可吃好一点是需要钱的,在这挑大粪工厂给他们发的是工分,是的,跟农村的工分一样。
许大茂没了放映员的差事,没了灰色收入,家里积蓄也没多少,靠这工分有啥用?
对此,挑粪的农门并没有意见,因为轧钢厂给他们一天三顿饭,虽然大部分都是窝窝头,但省下来的工分可以给家里补贴家用啊。
而许大茂拿到的就是工分,这要是换算成钱,估计一个月下来能有一块钱就谢天谢地了。
所以许大茂注定是悲惨的。
当然,比起来傻柱跟易中海,许大茂还是强一些的。
这两人连工分都没有,只能干活,然后吃窝窝头。
这几天傻柱吃的都觉得拉不出来屎了。
当然,比起傻柱,易中海还有个忍受不了的,就是傻柱身上那股子骚臭味。
每当他睡得正好时,就会被回来的傻柱熏醒,那股子臭味更是恶心的难受。
三人开始了悲惨生活,杨小涛这边却是忙活不开。
不仅工厂这边忙,家里面也是一堆事情。
工厂里,拖拉机的生产需要技术把关,原材料的进货,协调各部门协作。
这些工作原本都是杨佑宁拿主意的,可现在没了刘怀民和徐远山,杨佑宁跟陈宫的事更多了,车间这边工作几乎交给了各个车间主任。
杨佑宁依旧抓大面,行政和人事以及财务。
而陈宫除了兼职车间的事宜,还接过了后勤跟宣传。
两人身上的担子加重了,只能让下面的主官多负责了。
家里,冉秋叶的预产期没几天了,可肚子里的小子依旧不肯出来,不过平时闹腾着鼓包的频率少了许多,过来人冉母说了,这是在往下走,应该没几天了。
所以这些天杨小涛上班的时候,心理都挂念着四合院。
只要一下班,轧钢厂最先离岗的绝对是杨小涛。
这让杨佑宁知道后,特意找了娄晓娥问是怎么回事,娄晓娥据实说了后,杨佑宁只是摇头,“年轻人,经历的少了啊。
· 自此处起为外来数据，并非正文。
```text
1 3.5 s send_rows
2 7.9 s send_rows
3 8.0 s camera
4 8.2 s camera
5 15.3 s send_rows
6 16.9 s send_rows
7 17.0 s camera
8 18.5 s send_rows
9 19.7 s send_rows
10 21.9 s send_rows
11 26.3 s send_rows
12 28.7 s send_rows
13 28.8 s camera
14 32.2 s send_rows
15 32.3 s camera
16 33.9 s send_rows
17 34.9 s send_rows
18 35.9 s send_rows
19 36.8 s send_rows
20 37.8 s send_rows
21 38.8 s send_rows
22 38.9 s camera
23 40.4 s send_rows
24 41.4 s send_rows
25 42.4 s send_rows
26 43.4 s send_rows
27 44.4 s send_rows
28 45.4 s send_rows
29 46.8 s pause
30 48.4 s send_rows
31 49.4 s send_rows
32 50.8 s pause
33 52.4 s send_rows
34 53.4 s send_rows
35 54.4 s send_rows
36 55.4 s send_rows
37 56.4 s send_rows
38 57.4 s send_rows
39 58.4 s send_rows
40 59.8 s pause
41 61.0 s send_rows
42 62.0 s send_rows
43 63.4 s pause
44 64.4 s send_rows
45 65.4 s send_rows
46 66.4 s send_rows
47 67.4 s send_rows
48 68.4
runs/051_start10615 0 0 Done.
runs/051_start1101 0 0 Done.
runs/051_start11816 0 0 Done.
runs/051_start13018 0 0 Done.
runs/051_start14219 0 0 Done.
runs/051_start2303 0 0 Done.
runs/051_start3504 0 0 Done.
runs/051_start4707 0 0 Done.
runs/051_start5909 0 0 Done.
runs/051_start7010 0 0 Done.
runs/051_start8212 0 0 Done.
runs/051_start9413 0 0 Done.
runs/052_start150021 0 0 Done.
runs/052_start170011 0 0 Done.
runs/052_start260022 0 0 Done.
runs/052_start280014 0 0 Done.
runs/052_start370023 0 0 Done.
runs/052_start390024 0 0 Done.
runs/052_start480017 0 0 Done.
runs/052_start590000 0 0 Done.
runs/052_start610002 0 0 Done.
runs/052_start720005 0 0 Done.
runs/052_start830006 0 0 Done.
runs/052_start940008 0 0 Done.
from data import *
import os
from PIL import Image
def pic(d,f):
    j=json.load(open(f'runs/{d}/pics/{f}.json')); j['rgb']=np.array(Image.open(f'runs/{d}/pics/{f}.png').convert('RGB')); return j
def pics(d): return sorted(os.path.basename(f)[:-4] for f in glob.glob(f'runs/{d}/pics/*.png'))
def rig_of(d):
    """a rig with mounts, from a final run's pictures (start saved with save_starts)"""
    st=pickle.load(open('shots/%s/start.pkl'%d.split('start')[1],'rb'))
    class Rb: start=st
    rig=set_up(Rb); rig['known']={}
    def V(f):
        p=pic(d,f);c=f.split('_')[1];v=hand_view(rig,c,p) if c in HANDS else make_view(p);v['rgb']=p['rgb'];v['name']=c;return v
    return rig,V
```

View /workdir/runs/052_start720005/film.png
”
听得娄晓娥脸色发烫,她也是女人啊,还没经历过呢。
杨小涛这种踏点上班,踏点下班的行为,在大门口看守的保卫科眼里,永远都是骑车呼啸的背影。
对此杨小涛没有解释,也不管别人怎么看,一如既往。
毕竟这是两人的头一次。
尤其是冉秋叶第一次。
杨小涛都想好了,要是顺不出来就去医院,不能让媳妇遭这份罪。
如此,在这种紧张的氛围中,端午临近。
头一天,冉母在家里抱了一锅粽子,这种用三四片苇叶包裹起来的小粽子,馅也不是后世的大米了,红枣了什么的,只有一些糯米掺杂着小黄米,甚至还有一些杂粮掺在里面。
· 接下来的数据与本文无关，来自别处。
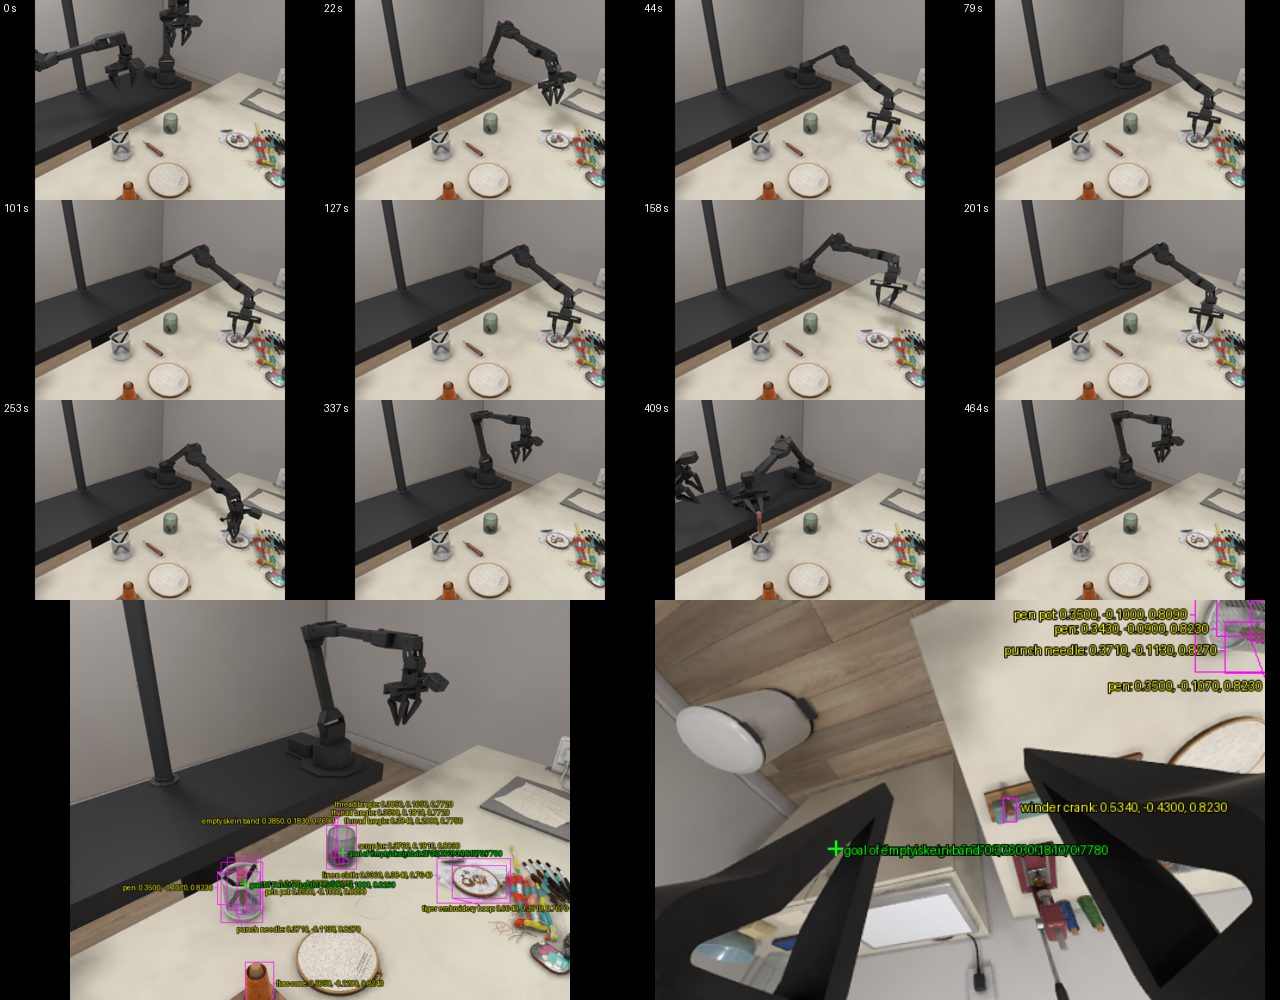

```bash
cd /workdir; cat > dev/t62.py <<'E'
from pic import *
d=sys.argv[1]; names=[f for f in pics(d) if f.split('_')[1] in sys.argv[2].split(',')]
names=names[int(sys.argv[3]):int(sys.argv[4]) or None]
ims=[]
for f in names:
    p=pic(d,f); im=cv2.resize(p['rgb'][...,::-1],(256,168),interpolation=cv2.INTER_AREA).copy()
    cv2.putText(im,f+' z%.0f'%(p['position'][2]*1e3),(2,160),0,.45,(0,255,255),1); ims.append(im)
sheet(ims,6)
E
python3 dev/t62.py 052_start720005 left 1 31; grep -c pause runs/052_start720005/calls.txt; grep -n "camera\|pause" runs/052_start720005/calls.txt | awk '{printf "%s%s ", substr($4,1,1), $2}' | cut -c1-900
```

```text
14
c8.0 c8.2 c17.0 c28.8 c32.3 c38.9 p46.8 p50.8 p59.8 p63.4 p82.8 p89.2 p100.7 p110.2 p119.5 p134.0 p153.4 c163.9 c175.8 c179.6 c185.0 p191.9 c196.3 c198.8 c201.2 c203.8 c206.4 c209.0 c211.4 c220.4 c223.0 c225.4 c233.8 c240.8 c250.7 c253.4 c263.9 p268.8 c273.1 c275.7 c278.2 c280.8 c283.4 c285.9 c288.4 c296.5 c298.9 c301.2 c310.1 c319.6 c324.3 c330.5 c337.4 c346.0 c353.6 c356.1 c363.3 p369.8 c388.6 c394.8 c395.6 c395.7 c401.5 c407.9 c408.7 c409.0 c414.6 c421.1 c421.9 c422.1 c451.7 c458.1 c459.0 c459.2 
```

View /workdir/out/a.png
满满的一锅粽子煮出来的时候,那整个院里的小孩子都趴在窗户上看着,一个个馋的直流口水。
这年头,过端午人们只是象征性的包两个,想杨小涛家里包这么多的还是头一次。
所以在冉母分给每个孩子的时候,都收获一份感谢,让冉秋叶觉得满足。
这也是冉母想着搏个好彩头,用这种方法为冉秋叶祈福。
对此,杨小涛不发表意见。
反正粽子也不大...
就是被棒梗要去三个,让他很不爽。
只不过这种不爽持续了不到俩小时,正在给冉红兵批改作业的冉秋叶就觉的裤子有点湿。
然后低头看了眼,才发现羊水破了。
孩子,要生了。
一瞬间,杨小涛有些不知所措。
好在冉母指挥着,隔壁王大山家的,几个老妈子,甚至前院三大妈也过来帮忙,一群人根本不用杨小涛插手,将他轰出屋子后,就直接把屋子围起来,窗户也用床单堵死,里面什么都看不到。
急得杨小涛在外面转悠,根本不知道干啥好。
没一会儿,里面就传来冉秋叶的痛苦呼喊声,这让杨小涛更难受了。
几次想要进去看看,都被堵在门口的老婆子感出来,还说别进去添乱。